Having survived those troubles, Barringer ran afoul of the Governor, William Hodges Mann, who wanted V.P.I to become involved in agricultural extension work, to be sponsored by the federal government, which was trying to encourage modern agricultural practices. Barringer disagreed, so Mann said he would appoint a Board of Visitors that was opposed to Barringer if the president did not resign. On 10 June 1912, Barringer tendered his resignation; the Board asked him to continue in office for another year until a new president could be selected. A year after Barringer's departure from V.P.I., the Smith–Lever Act of 1914 established a system of cooperative extension services, connected to the land-grant universities authorized by Congress.

After leaving V.P.I., Barringer returned to Charlottesville and practiced medicine. He had a few years of government service during World War I, when he supervised public health measures in American coal mining areas. Efforts to increase production as part of the war effort resulted in related interest in improving public health at those sites.

Barringer died in Charlottesville on January 9, 1941, at age 83. He is buried in the University of Virginia Cemetery.

==Personal life==
Barringer married Nannie Hannah in 1882, and the couple had 10 children.

==Written works==
Barringer's history of the University of Virginia: University of Virginia : its history, influence, equipment and characteristics, with biographical sketches and portraits of founders, benefactors, officers and alumni (1904) is considered one of the standard texts on the subject.

==Legacy and honors==
By the turn of the 21st century eugenic ideas were no longer considered politically correct and were being widely rejected as pseudoscience.

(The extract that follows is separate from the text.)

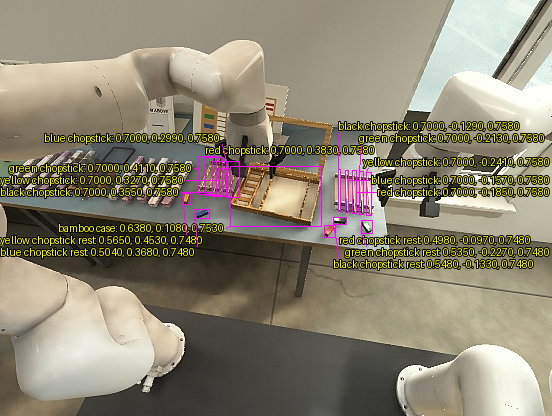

This has significantly harmed the reputation of Barringer and other 20th century eugenicists whose ideas were once considered scientific and progressive.

- The Barringer Wing at the UVA Medical Center West Complex of the University of Virginia Health System, a hospital he was instrumental in founding, was named in honor of Dr. Barringer. In 2019, it was renamed the Collins Wing, following an outcry over Barringer's support of eugenics.
- Barringer Hall, a residence hall on the Virginia Tech campus that houses 220 male students was named for Barringer for more than half a century. In 2020 the Virginia Tech Board of Visitors voted to rename the building due to Barringer's early 20th century speeches and writings that expressed white supremacist views.
- His home in Charlottesville, Virginia, the Barringer Mansion, was listed on the National Register of Historic Places in 1982.